There are very few things I miss about working in Canary Wharf, and lunch at the Gun is one of them. So two Fridays ago, when our friends suggested we meet for dinner at the Well, whose owners also own the Gun, I was thrilled.  A quick glance at TimeOut’s review of the Well revealed that the Well was running a 50% off food promotion, which sweetened the deal.

roasted scallops (~£9)

Several of the tables at the Well (including ours) are extremely close to the door.  Which means it’s cold what with all that traffic in and out.  But the place was lively, and pints with good friends have a way of warming you up.

The food, though, was worthwhile once we took 50% off the menu price.  At menu prices (starters at around £8 or £9 and mains were £15 to £20), the Well strikes me as too expensive for the quality.  I appreciate how, once you get the discount, it’s tough to imagine paying double what you did, but my roasted scallops, for example, weren’t great and weren’t awful, either.  How do you put a price on that?   £4.50 seemed alright for this level of cooking, but at £9, I’d be upset.

rabbit pie

My rabbit pie was similarly alright.  The filling was more soupy than I like, and I had to dig around to find the bits of rabbit, so again, at £7.50, I’m tolerant, and at £15, I’m outraged.

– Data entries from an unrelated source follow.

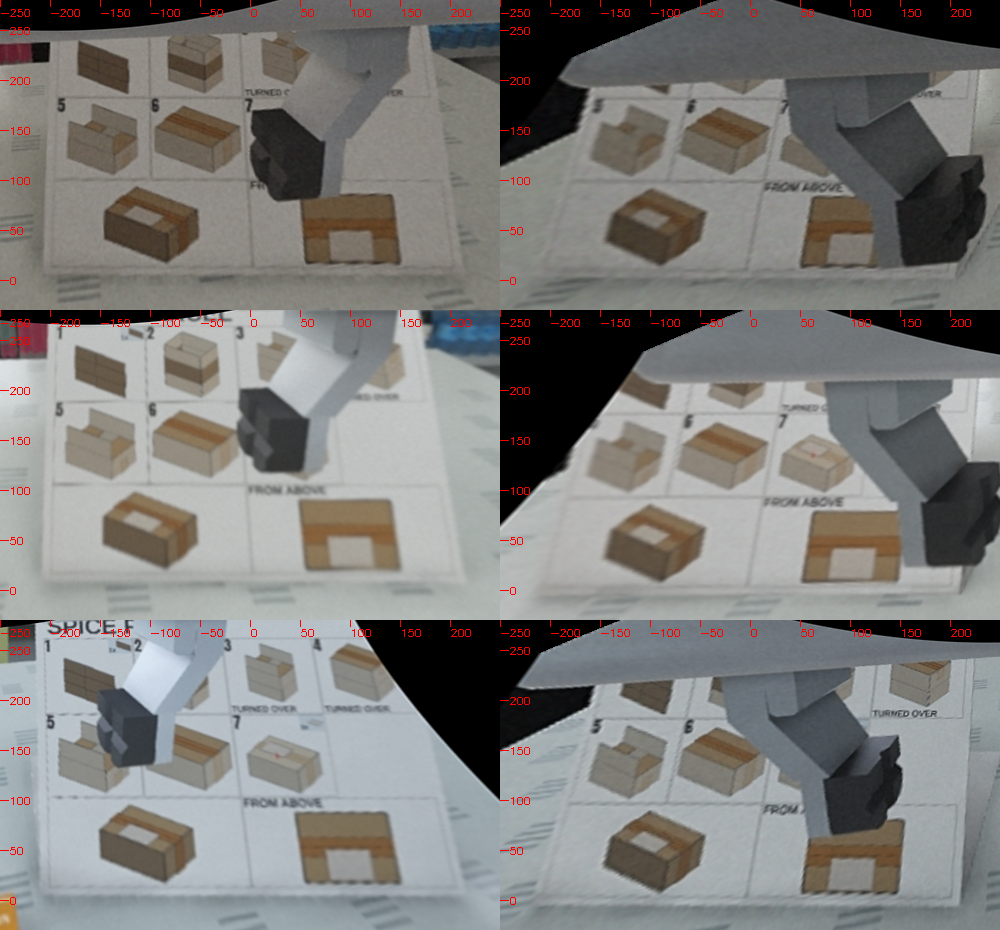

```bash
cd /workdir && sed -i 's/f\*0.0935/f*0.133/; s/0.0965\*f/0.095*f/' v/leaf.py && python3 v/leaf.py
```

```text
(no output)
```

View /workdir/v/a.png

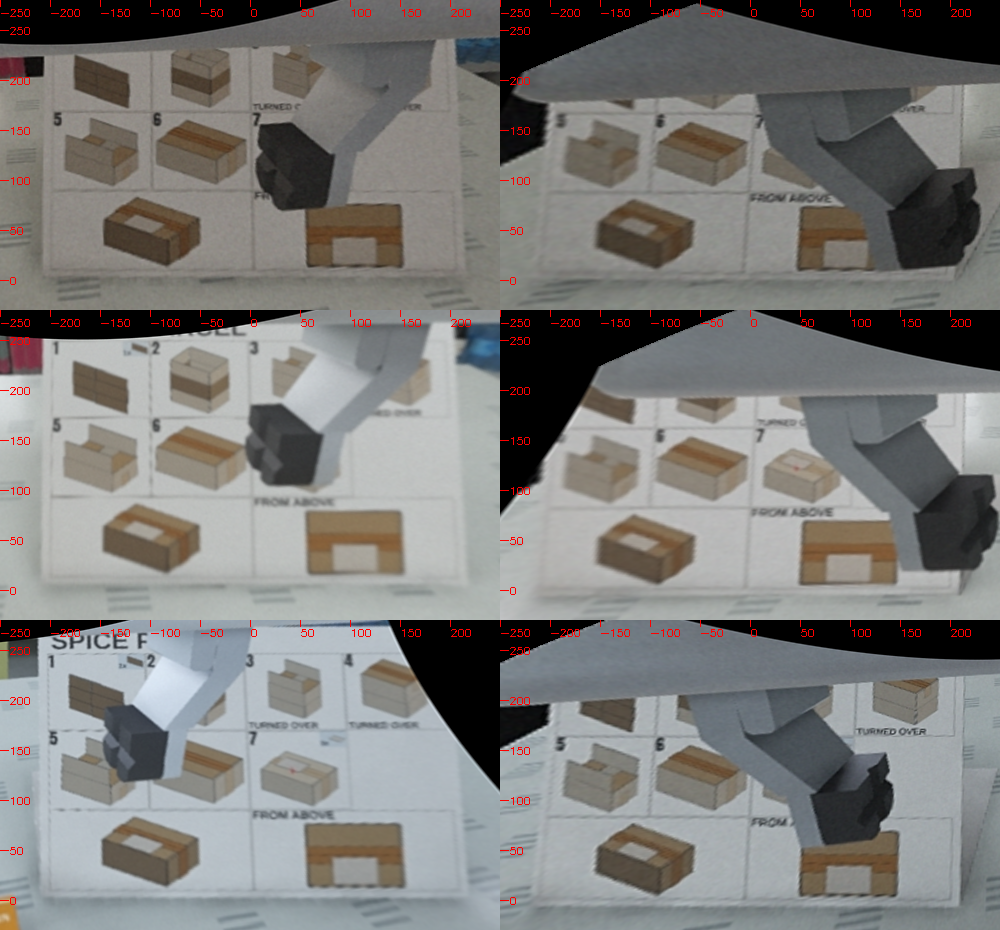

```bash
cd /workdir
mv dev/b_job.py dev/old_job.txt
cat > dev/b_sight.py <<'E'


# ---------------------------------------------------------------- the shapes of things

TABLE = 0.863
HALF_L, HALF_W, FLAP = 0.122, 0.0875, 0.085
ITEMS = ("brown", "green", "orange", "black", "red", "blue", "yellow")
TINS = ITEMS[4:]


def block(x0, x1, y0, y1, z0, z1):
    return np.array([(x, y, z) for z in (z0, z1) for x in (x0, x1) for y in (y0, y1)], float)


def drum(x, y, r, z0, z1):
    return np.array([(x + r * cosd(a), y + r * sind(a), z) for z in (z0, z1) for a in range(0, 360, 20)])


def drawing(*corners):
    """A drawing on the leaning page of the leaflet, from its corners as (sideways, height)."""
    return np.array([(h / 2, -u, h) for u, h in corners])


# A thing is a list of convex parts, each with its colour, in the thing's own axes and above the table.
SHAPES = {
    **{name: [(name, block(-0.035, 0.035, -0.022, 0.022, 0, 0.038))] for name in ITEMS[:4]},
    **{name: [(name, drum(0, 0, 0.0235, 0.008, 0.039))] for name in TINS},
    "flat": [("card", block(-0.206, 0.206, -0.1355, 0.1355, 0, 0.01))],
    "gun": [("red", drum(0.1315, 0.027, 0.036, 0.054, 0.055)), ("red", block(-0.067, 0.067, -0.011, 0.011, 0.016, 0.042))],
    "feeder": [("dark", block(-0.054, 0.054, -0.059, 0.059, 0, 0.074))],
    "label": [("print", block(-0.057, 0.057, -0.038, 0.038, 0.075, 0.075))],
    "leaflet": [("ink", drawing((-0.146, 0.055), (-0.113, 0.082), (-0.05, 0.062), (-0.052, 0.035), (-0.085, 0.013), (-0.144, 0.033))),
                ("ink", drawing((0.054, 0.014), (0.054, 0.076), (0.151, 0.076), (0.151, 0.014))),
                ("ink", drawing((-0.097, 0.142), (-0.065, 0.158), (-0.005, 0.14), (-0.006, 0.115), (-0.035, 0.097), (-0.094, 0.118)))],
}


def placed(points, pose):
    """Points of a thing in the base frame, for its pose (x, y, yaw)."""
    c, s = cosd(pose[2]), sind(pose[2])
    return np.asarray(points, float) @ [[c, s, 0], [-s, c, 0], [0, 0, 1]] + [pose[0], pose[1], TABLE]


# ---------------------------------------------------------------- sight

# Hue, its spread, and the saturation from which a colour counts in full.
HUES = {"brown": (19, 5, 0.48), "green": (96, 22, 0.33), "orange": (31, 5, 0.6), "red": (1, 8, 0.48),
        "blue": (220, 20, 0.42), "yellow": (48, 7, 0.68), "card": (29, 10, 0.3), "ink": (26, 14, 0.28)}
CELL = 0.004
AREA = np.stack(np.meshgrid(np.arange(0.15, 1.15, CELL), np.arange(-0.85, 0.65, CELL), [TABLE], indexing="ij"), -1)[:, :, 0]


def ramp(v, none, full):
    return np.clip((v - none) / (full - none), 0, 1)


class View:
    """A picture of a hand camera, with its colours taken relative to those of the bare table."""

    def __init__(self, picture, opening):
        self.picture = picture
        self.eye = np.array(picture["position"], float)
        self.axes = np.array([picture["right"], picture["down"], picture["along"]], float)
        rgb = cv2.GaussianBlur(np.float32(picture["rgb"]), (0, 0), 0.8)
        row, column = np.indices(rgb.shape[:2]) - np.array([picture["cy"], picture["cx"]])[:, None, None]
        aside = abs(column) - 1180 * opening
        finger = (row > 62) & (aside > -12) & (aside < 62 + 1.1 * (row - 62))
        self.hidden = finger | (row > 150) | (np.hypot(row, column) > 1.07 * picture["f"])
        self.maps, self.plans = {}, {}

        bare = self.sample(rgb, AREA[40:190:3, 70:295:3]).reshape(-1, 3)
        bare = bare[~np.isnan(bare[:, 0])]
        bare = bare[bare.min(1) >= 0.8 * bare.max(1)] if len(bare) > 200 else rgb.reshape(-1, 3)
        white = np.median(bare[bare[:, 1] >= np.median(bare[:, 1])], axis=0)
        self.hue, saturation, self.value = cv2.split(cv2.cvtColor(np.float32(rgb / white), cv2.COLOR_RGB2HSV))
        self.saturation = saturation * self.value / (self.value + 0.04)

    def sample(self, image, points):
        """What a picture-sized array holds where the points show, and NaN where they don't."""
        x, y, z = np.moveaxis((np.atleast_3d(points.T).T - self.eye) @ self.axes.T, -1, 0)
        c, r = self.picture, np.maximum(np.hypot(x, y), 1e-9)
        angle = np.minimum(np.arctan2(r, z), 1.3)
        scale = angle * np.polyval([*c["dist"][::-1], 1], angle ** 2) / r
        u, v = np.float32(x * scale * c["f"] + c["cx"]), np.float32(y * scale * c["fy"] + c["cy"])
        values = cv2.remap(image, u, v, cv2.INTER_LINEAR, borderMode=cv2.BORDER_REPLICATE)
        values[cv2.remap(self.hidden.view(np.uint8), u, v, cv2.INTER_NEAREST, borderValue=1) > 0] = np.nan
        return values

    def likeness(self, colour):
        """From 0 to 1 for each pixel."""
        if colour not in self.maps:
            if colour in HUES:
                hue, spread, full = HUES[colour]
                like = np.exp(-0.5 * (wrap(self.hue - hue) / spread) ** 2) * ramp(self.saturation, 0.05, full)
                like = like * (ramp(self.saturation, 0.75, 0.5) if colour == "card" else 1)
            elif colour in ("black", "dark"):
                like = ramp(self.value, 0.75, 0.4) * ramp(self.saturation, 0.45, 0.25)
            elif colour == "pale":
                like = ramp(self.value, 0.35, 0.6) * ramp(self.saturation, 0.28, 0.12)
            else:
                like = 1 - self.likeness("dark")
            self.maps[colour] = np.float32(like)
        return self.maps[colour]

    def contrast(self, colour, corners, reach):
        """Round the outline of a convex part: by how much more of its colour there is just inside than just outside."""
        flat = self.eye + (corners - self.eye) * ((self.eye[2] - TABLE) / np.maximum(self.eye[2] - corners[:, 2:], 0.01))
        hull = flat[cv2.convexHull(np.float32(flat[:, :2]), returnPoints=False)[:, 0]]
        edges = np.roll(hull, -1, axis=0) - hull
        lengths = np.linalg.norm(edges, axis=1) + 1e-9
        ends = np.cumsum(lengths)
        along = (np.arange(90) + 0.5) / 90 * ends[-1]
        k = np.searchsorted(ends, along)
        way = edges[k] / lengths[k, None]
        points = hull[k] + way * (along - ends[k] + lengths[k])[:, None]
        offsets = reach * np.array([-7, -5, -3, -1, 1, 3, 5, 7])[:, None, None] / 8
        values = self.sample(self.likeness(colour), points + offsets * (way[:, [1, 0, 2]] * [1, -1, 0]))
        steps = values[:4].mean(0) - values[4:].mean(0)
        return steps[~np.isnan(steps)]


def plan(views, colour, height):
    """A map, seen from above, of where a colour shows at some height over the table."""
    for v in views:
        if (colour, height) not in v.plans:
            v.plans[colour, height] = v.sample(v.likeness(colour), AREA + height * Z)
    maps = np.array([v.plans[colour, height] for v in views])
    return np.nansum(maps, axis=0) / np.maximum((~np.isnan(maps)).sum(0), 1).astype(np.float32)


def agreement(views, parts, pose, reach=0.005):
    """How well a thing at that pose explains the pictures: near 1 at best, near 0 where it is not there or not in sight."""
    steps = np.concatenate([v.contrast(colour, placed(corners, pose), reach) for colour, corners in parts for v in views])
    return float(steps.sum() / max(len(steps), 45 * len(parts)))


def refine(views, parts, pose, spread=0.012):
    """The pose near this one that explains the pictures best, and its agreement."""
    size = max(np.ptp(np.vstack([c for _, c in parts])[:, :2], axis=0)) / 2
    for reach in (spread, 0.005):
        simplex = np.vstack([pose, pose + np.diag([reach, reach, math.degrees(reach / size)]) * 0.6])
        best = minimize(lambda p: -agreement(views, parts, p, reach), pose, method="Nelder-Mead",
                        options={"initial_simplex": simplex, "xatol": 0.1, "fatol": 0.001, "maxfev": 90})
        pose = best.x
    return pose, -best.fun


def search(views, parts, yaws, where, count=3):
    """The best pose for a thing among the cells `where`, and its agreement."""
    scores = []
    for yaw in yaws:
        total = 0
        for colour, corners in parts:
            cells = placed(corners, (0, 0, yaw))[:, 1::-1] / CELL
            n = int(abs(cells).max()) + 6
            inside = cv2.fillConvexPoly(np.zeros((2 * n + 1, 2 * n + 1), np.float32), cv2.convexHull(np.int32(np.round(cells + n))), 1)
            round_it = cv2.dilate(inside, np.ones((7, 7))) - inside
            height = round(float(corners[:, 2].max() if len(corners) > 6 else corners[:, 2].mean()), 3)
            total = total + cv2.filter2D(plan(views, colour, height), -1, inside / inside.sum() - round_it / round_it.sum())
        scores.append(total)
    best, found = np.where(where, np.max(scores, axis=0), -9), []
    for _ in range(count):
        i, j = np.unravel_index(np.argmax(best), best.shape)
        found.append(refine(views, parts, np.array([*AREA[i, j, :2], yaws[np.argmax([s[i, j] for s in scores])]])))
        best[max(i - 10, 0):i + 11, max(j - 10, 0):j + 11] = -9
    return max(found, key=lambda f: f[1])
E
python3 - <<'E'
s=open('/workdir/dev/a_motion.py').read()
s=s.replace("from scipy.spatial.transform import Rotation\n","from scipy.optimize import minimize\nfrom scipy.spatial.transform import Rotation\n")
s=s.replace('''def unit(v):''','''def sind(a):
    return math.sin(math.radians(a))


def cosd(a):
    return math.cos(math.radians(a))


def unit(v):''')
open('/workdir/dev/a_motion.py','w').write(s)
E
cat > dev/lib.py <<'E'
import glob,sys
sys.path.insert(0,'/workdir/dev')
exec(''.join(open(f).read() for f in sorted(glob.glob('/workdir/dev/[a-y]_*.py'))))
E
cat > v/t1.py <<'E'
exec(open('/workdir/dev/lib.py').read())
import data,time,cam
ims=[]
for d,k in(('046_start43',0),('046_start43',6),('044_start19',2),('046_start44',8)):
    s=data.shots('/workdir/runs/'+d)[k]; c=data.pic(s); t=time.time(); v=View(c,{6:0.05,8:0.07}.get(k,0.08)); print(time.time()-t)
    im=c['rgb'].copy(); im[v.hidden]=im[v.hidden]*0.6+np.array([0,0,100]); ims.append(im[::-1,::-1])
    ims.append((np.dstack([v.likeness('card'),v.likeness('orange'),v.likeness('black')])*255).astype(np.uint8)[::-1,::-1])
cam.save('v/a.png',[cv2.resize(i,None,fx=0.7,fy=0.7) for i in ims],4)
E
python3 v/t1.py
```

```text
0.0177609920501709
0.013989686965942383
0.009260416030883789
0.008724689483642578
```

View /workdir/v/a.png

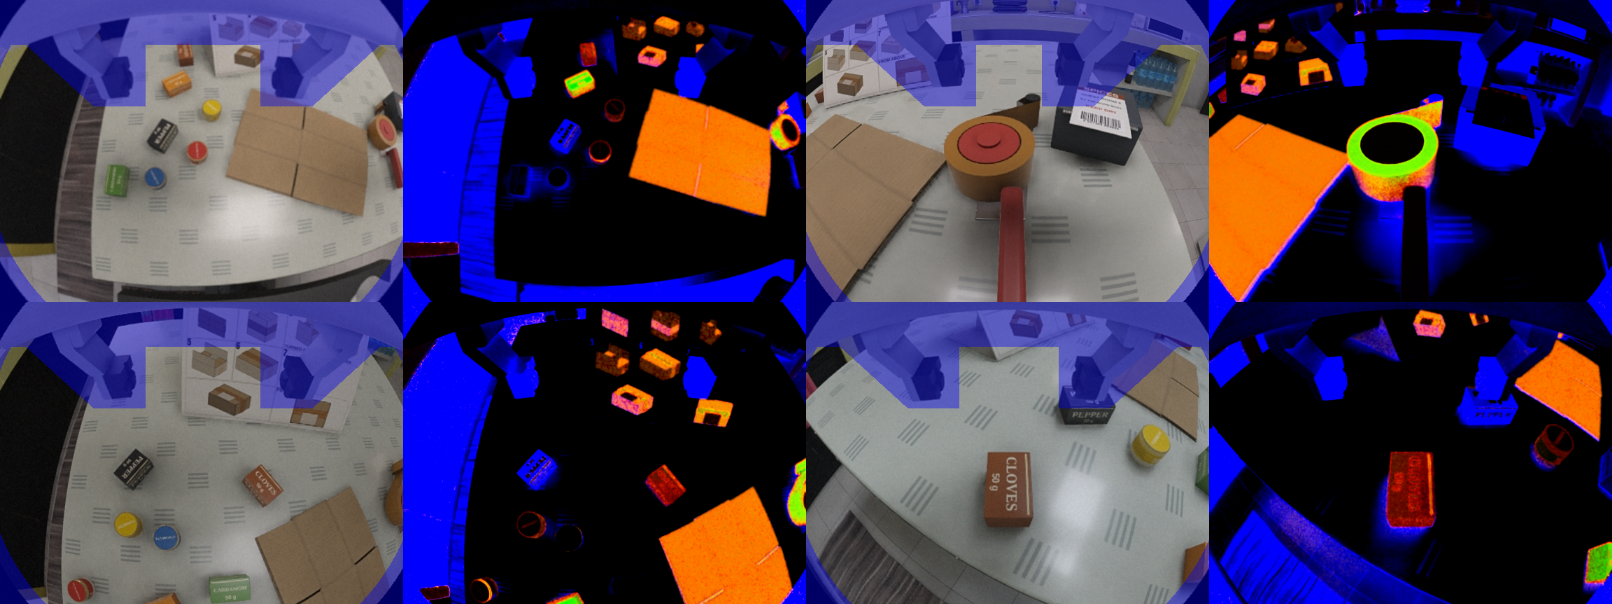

For starters, mains, shared desserts and drinks, we paid £31 a person, which felt fair.  And if the food hadn’t been 50% off, I would’ve felt ripped off.  The Well may share owners with the Gun, but I think that’s about all they have in common, as I recall the Gun being pricey, but worth the price.

Which is all to say:  go to the Well only for drinks with friends, or if you can get the 50% off food deal.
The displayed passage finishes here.